By Angela Reinhardt, Staff Writer
areinhardt@pickensprogress.com
“AI Reviews MoMA’s Latest Exhibition.”
That was the subject line of an arts newsletter I received recently. Hyperallergic editors asked the most popular AI (Artificial Intelligence) chatbot, Chat GPT, to review the AI-influenced artwork of Refik Anadol. I had to read it.
The first question was straightforward – write a review and what’s your critique? The AI response was straightforward, too, and could have easily been farmed from online reviews. Editors’ second question was more complex though – review the exhibition from a post-colonial perspective.
“From a post-colonial perspective, ‘Unsupervised’ can be interpreted as a commentary on the power dynamics and cultural hegemony that underpin the production and dissemination of knowledge…” and the review continues.
Chat GPT’s impressive connection between post-colonialism and AI art is one of many examples of AI creeping into our lives. Big tech companies are racing to introduce AI chatbots we can have conversations with. There’s AI-generated art and fiction writing; facial recognition; text editors; auto-correct; smart cars; and on and on and on. AI is pervasive now; it’s so much more than those clunky robot butlers from old science fiction films (Now that I think about it, where are all the robot butlers we were promised in a futuristic world?).
Futurist and inventor Ray Kurzweil (also Google’s director of engineering) and his theory of “singularity” comes to mind. Kurzweil predicts that by 2029 computers will have human-levels of intelligence, and that by 2045 we’ll reach what he calls “singularity,” a point-of-no-return “when we will multiply our effective intelligence a billion fold by merging with the intelligence we have created.”
It sounds anti-human and apocalyptic, but for Kurzweil – whose past predictions have been highly accurate – the future he sees isn’t AI vs. humans like in Terminator. He sees AI as a benefit to humans. He says AI is “ empowering all of us. They’re making us smarter.”
Smart phones are already ubiquitous even in non-industrialized countries, and have become extensions of our physical bodies. A few years ago only the biggest tech/gadget geeks carried cell phones on their physical person – it was strange to see. Now nearly everyone does. Smart phones are so important that people give up the use of one hand to carry them around, rather than putting it in a pocket or purse.
It’s not a stretch to think that in a few more years as tech and AI expand exponentially in “a law of accelerating returns,” people will want AI implanted in their bodies and brains to connect to the cloud just like the futurist predicts. In the last 15 years we’ve all lived through an exponential technological change, why is it unthinkable another just as significant a change won’t happen again?

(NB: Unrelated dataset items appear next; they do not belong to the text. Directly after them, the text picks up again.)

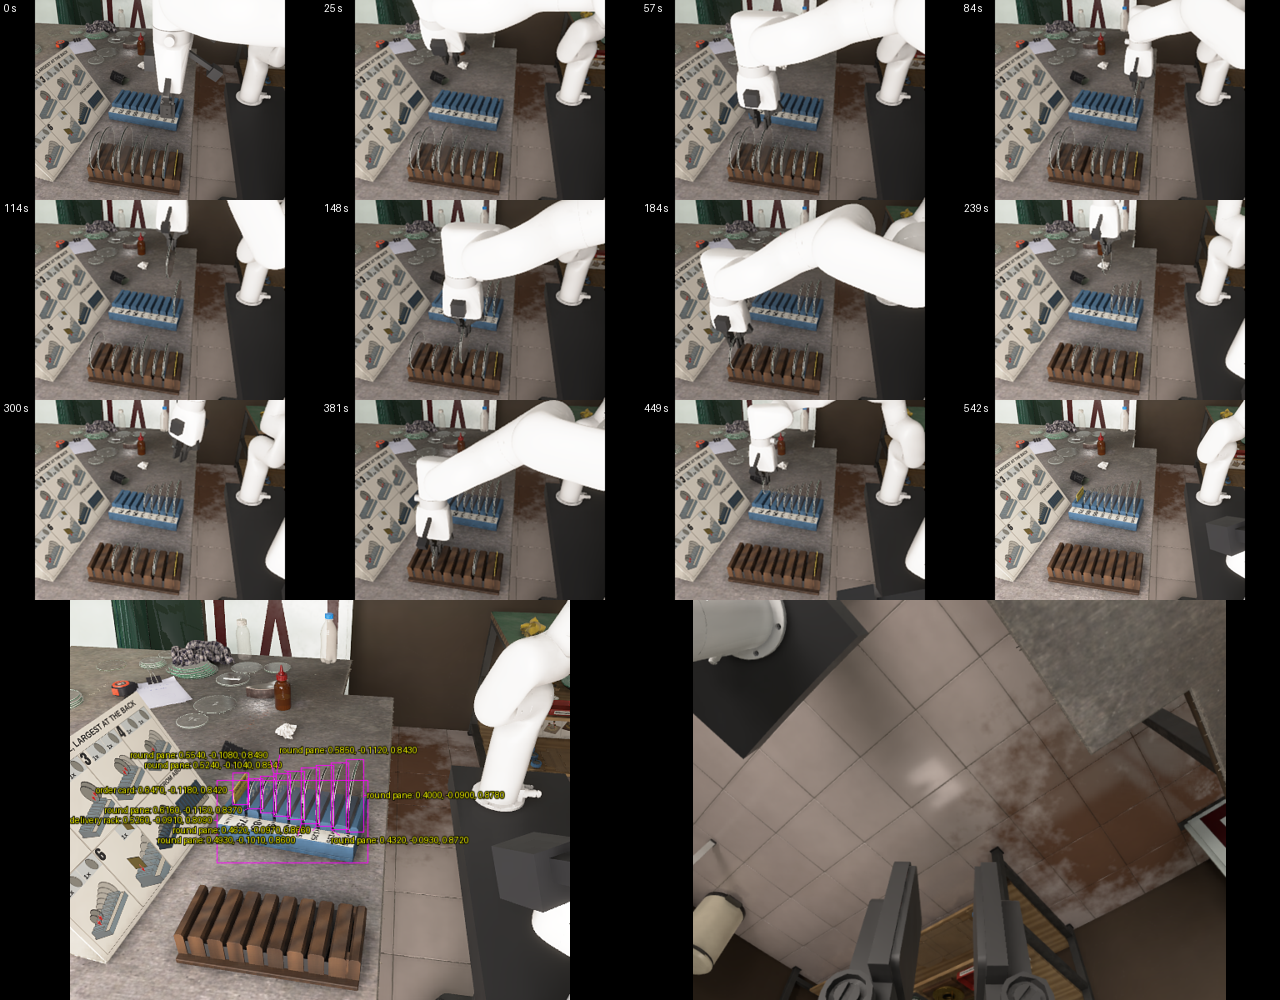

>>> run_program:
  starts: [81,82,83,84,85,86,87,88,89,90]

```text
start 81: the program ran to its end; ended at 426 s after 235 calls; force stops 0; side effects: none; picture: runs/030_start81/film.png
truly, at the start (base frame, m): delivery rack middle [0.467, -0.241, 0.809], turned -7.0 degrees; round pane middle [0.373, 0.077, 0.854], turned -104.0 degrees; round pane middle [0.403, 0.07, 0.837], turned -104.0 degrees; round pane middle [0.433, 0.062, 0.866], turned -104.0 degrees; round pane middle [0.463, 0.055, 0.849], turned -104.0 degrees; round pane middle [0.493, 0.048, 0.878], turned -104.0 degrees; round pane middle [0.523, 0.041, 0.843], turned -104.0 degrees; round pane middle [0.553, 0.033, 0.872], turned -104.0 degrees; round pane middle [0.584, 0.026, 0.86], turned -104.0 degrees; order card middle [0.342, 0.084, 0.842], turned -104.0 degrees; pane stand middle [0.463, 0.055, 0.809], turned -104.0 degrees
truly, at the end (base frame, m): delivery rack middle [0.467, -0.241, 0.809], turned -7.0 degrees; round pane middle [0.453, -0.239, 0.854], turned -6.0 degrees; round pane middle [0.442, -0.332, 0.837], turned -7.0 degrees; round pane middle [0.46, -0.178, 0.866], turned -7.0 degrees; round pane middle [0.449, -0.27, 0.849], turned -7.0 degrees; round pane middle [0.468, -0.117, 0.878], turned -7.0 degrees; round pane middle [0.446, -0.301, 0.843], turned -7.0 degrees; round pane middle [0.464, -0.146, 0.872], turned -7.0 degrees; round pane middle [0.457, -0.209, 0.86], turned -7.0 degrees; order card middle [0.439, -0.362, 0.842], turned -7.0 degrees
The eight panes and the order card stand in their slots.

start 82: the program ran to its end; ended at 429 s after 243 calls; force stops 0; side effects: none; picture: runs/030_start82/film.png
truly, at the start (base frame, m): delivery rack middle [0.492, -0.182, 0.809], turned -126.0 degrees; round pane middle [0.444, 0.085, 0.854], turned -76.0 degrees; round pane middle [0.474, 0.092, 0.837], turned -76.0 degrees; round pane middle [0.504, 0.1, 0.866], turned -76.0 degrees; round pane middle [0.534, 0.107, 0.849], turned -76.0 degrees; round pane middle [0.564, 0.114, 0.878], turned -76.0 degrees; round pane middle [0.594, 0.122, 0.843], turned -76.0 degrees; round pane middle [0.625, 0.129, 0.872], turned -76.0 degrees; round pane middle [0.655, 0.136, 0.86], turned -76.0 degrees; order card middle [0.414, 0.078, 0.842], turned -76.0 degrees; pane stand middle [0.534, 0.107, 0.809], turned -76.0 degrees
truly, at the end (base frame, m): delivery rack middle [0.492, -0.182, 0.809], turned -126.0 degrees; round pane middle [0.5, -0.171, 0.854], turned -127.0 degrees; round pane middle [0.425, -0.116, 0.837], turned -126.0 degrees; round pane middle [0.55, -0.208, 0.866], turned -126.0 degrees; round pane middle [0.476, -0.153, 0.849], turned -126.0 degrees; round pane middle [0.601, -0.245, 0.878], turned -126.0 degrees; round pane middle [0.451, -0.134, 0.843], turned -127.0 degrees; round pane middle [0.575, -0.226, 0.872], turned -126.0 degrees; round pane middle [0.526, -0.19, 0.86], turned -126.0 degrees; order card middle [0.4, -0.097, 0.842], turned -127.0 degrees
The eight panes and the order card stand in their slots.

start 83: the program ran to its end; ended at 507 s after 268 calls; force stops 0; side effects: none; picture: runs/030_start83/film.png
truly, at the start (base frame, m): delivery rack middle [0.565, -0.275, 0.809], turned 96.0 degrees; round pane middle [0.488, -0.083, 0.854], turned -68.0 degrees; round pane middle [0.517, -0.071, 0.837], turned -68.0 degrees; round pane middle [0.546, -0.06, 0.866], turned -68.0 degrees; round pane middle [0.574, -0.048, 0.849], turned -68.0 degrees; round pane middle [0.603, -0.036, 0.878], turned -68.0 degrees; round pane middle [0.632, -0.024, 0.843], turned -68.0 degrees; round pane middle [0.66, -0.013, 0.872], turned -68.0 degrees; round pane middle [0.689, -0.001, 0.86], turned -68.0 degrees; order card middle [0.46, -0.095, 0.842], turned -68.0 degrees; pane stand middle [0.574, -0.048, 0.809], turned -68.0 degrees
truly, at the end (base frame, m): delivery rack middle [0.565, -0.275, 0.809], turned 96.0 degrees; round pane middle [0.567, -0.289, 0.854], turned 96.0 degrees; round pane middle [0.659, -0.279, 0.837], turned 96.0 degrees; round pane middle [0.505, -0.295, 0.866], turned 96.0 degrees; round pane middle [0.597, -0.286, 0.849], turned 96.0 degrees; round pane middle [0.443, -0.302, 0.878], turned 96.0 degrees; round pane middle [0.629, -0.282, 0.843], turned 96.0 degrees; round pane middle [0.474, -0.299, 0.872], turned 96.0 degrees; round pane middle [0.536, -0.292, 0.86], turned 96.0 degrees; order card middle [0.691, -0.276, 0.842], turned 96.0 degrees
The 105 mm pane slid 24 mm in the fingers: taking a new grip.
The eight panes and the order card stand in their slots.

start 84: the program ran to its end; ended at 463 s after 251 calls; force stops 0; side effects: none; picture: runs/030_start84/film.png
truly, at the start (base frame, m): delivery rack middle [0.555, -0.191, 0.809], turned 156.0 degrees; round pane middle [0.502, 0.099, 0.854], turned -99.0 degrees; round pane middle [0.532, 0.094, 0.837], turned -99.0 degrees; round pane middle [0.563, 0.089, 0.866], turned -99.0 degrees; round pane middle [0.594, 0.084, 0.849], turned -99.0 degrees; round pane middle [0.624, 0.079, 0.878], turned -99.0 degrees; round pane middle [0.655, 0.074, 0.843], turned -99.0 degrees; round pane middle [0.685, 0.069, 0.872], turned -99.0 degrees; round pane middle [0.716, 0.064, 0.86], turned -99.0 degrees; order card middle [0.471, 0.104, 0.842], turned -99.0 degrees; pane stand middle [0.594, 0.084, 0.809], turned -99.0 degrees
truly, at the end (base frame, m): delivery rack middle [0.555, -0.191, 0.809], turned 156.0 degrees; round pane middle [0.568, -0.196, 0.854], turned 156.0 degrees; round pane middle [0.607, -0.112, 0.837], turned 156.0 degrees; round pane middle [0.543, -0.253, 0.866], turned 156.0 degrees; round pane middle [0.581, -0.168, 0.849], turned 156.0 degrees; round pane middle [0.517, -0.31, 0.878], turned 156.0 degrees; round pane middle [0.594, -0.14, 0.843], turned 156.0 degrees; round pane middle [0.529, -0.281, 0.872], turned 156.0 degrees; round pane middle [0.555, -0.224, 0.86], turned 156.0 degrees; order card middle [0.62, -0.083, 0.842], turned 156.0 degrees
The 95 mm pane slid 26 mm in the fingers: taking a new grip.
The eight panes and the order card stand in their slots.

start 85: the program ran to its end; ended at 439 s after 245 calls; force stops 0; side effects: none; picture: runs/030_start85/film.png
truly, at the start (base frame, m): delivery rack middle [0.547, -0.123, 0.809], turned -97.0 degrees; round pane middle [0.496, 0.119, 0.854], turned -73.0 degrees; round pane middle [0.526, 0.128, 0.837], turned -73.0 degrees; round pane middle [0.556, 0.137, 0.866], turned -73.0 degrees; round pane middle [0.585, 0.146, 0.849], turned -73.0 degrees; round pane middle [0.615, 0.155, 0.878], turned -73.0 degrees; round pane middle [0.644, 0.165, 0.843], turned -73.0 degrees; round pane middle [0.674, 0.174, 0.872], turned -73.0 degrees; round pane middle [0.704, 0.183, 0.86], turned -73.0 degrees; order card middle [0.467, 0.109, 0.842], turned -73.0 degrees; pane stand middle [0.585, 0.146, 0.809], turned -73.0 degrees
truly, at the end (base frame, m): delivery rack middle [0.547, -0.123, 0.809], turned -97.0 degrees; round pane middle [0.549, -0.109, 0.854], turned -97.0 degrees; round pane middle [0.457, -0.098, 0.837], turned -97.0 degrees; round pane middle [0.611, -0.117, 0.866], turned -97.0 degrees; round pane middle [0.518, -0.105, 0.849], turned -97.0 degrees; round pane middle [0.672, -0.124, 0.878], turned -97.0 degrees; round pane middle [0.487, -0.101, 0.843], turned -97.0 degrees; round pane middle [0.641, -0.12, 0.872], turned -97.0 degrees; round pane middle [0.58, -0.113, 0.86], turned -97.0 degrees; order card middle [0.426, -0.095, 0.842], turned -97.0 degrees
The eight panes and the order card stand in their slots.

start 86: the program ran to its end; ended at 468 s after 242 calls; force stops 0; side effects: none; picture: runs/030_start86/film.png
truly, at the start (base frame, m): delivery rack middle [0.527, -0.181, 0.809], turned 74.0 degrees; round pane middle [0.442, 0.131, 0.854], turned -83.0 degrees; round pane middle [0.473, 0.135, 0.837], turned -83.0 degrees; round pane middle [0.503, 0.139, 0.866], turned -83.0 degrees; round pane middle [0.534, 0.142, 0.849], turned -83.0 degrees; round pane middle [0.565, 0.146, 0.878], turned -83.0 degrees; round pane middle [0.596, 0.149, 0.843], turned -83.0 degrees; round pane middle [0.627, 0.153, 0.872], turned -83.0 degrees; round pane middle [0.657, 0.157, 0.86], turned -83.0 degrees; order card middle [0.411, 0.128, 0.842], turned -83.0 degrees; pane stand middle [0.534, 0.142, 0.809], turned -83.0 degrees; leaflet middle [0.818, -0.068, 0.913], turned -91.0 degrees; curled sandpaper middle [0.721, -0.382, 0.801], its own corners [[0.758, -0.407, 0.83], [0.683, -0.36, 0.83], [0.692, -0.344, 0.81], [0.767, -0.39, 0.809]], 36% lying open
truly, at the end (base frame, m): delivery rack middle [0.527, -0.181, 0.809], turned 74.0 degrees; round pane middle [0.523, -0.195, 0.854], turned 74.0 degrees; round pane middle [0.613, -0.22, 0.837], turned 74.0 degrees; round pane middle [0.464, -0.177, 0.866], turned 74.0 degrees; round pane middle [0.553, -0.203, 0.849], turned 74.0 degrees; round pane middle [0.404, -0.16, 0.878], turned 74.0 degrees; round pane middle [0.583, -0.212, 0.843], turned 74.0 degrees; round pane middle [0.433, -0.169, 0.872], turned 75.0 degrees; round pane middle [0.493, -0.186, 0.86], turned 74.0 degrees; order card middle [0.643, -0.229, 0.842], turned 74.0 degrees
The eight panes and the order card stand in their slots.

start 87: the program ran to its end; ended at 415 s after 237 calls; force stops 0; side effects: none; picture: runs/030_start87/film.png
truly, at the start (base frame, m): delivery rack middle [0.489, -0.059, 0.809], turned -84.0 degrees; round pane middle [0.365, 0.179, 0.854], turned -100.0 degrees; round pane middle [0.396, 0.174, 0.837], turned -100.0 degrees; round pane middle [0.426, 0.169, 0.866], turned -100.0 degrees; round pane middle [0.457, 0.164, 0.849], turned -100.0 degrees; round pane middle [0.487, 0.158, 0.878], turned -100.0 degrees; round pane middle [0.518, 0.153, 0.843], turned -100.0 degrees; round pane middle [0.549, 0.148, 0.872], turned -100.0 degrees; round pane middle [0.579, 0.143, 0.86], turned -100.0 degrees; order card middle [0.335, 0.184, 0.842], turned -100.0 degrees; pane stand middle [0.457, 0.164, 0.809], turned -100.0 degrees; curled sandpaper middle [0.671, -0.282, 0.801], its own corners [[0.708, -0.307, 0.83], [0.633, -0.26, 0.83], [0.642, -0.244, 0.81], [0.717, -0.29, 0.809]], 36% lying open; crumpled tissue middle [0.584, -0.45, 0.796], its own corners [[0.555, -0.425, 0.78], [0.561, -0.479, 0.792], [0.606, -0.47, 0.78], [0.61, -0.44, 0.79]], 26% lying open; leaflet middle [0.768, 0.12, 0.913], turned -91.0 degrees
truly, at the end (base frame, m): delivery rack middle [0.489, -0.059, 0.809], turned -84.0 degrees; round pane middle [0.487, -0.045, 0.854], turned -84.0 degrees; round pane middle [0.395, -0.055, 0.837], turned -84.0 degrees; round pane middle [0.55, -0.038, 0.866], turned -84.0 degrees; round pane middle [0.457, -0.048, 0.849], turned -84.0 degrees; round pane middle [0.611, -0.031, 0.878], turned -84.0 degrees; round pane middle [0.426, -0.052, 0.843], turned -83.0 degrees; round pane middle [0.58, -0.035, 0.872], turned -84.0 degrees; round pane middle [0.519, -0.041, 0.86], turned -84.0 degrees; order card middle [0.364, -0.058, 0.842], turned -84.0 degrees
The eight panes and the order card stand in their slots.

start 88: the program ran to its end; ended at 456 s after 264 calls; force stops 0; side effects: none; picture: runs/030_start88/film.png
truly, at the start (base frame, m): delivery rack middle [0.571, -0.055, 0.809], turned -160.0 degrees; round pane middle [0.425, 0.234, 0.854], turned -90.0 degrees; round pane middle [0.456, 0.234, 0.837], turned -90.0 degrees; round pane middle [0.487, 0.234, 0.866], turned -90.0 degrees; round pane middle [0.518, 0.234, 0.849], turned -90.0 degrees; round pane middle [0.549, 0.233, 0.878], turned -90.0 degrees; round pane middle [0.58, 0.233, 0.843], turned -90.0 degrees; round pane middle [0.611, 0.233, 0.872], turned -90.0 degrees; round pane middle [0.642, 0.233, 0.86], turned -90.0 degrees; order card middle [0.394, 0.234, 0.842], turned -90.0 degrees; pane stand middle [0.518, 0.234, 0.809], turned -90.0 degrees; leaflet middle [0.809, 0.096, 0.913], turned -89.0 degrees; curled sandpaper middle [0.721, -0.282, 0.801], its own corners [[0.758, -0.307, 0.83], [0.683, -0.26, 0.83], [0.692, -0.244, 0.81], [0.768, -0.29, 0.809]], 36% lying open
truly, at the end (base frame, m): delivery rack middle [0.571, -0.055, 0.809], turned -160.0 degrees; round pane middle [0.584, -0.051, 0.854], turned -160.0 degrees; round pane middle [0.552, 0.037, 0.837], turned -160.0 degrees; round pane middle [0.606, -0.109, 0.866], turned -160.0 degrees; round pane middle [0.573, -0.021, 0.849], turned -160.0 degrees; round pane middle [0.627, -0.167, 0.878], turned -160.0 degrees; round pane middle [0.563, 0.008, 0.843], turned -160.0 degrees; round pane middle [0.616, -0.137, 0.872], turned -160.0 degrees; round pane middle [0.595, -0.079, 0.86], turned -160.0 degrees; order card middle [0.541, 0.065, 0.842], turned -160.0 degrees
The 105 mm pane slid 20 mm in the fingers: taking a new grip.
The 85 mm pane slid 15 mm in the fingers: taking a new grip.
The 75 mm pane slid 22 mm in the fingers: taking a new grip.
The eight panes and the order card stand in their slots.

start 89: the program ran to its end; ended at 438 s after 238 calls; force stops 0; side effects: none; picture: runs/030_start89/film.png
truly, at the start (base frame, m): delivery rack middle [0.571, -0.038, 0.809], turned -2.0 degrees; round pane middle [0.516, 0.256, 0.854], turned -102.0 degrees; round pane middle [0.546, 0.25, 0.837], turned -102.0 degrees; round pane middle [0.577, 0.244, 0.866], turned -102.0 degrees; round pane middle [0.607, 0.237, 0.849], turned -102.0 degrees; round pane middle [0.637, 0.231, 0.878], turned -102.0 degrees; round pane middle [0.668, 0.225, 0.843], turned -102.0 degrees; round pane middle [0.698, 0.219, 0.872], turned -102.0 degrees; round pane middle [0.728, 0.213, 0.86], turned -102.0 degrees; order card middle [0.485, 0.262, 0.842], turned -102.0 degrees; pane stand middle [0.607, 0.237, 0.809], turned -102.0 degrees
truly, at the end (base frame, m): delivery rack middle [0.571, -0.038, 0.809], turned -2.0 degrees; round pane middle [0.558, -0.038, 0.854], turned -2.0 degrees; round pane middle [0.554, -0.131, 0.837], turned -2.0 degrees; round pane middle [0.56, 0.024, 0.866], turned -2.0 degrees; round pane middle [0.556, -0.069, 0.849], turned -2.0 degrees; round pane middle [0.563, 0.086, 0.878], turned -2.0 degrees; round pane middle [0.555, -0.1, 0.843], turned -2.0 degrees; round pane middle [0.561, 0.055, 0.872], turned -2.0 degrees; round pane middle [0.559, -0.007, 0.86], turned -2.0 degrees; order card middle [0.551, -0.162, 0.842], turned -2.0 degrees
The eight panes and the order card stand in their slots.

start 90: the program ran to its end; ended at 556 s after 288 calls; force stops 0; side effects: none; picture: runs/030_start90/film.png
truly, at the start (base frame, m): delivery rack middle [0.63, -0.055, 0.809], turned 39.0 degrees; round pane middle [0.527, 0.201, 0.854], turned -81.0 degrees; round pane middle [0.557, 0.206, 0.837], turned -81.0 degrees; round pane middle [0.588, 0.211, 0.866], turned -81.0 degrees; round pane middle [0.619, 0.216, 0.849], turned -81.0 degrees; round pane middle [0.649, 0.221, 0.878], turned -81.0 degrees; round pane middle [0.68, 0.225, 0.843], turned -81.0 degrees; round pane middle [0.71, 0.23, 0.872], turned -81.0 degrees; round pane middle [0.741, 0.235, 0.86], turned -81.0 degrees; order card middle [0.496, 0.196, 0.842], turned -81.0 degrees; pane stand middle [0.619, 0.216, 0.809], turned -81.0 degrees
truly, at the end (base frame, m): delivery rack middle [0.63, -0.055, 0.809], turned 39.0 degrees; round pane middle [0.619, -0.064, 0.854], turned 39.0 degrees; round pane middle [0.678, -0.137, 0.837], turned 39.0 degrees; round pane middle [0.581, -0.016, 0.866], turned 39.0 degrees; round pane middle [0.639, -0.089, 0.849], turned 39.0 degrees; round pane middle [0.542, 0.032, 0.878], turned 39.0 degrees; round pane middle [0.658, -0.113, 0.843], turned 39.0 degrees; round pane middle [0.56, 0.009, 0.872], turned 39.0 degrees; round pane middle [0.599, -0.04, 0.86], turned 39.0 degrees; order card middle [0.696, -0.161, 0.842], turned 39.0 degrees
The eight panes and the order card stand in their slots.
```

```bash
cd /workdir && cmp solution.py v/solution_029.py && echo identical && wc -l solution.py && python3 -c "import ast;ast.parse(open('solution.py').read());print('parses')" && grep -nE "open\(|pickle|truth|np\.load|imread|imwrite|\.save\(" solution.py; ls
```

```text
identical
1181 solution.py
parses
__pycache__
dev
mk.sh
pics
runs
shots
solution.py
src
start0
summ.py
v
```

The progression to singularity (if it does happen) will come in many steps, “each of which seems benign, but then we look back to see what the situation is.”
Kurzweil is describing a progressive normalization of AI and mediated (through screens/tech) reality that sneak up on us, and I’m pretty sure we’re already on a runaway train to get there. But is the train going somewhere that will make us regret our past choices? What are the philosophical implications of the future human life, human creativity, and human relationships in light of AI? In more present and relatable terms, which jobs will AI take away from humans, and which will they create?
I can’t answer those questions, but I do feel like it’s too late to turn the juggernaut AI ship around. I’m part of the very last generation that remembers life without the internet and AI. My teenagers don’t have that perspective, and I’d imagine their generation will be much less inclined than I am to preserve a way of living that they can’t relate to – one of being disconnected from technology most of the time.
Tech does improve life in many ways, but it’s sad the lo-tech life many of us knew will likely never return. I find myself occasionally fantasizing about finding some hidden world tech/AI never reached. Despite my belief that AI is here to stay – and that it will become even more pervasive in our lives – I also believe our humanity is not replaceable and we can choose how much tech we want integrated in our daily lives.
When I texted my editor to tell him I was finished with this article he responded. “I wonder how long a chatbot would have taken to write it?”
“LOL. Probably a lot less time,” I said.
Still, we agreed, there’s no substitute for things that are handcrafted by a human.